Categories: NewsSan Marcos

Texas State Loans Ventilators To Medical Centers To Combat COVID-19 Pandemic

ROUND ROCK — Texas State University is loaning area hospitals critical ventilators to help combat the COVID-19 pandemic.

Thus far, Ascension Seton Williamson in Round Rock has received four ventilators and Dell Seton Medical Center in Austin is interested in two. St. David’s HealthCare has also discussed the possibility of acquiring units.

The Department of Respiratory Care, part of the College of Health Professions at Texas State’s Round Rock Campus, uses 14 ventilators used to train respiratory therapists.

Since Texas State has shifted to remote delivery of coursework through the end of the spring semester due to the pandemic, respiratory care faculty realized the idle ventilators could serve the local community.

“I talked to the faculty, and we decided if there was a need we could help with, we were open to that. The ventilators are a loan, but we won’t need them for the students until well into the summer session,” explained Gregg Marshall, chair of the Department of Respiratory Care. “Professor Nick Henry is working on getting them ready. We’re emptying everything out of the lab, trying to get the ventilators out there where they can make a difference.”

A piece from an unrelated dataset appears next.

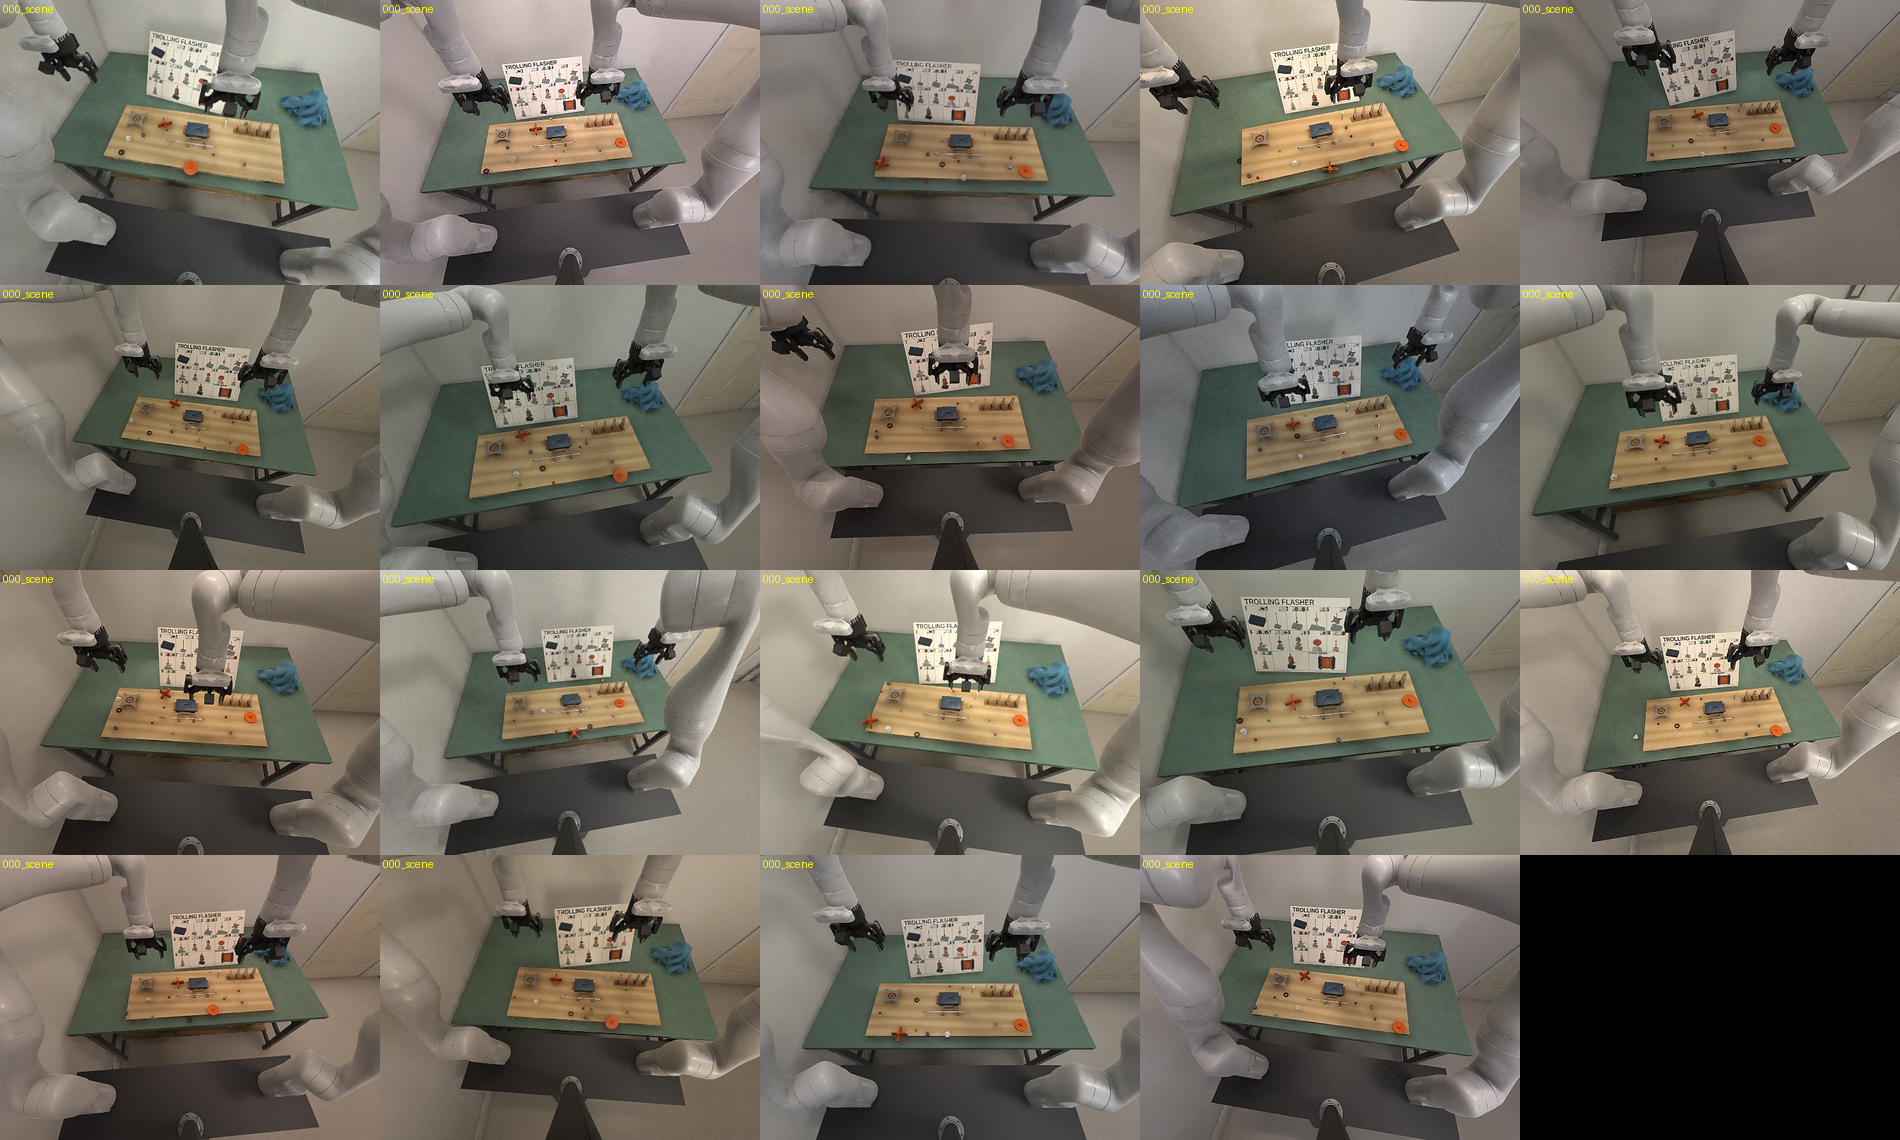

Ventilators are crucial for treating severe cases of COVID-19. Afflicted patients can suffer complications including respiratory failure, and the ventilators assist them in breathing.

A single unit can cost between $30,000-$40,000, limiting the number hospitals have available. In parts of the country where the pandemic is widespread, such as New York and Washington State, this has led to critical shortages. 

“In the media they’re talking about Ford, GM, Tesla and 3M ramping up for production, but it takes a while to build these ventilators,” Marshall said. “They’ve got to retrofit their factories. These are very complex pieces of equipment.”

Compounding the problem is that ventilators are complicated to operate, and the country is facing a shortage of qualified respiratory therapists.

Only respiratory therapists are licensed to make ventilator adjustments for patients, so increasing the number of available ventilators does little good if there are not enough respiratory therapists to go around.

“Last week, Governor Abbott relaxed the Nurse Practice Act to allow senior nursing students to go uncredentialed—before they take their board exams—into the workforce to help, because of the manpower shortage,” Marshall said. “What it’s allowing them to do is enter the workforce early.

“We have been reaching out to the governor asking for the same for our respiratory therapists. In May, we will have 800 respiratory therapists graduating from all the different programs in Texas,” he said. “A rule change like this would allow them to immediately go to the workplace and be part of the workforce. It would be a huge, quick entrance of specialists into the medical system, which is what we need right now to fight the coronavirus. We’re very, very behind.”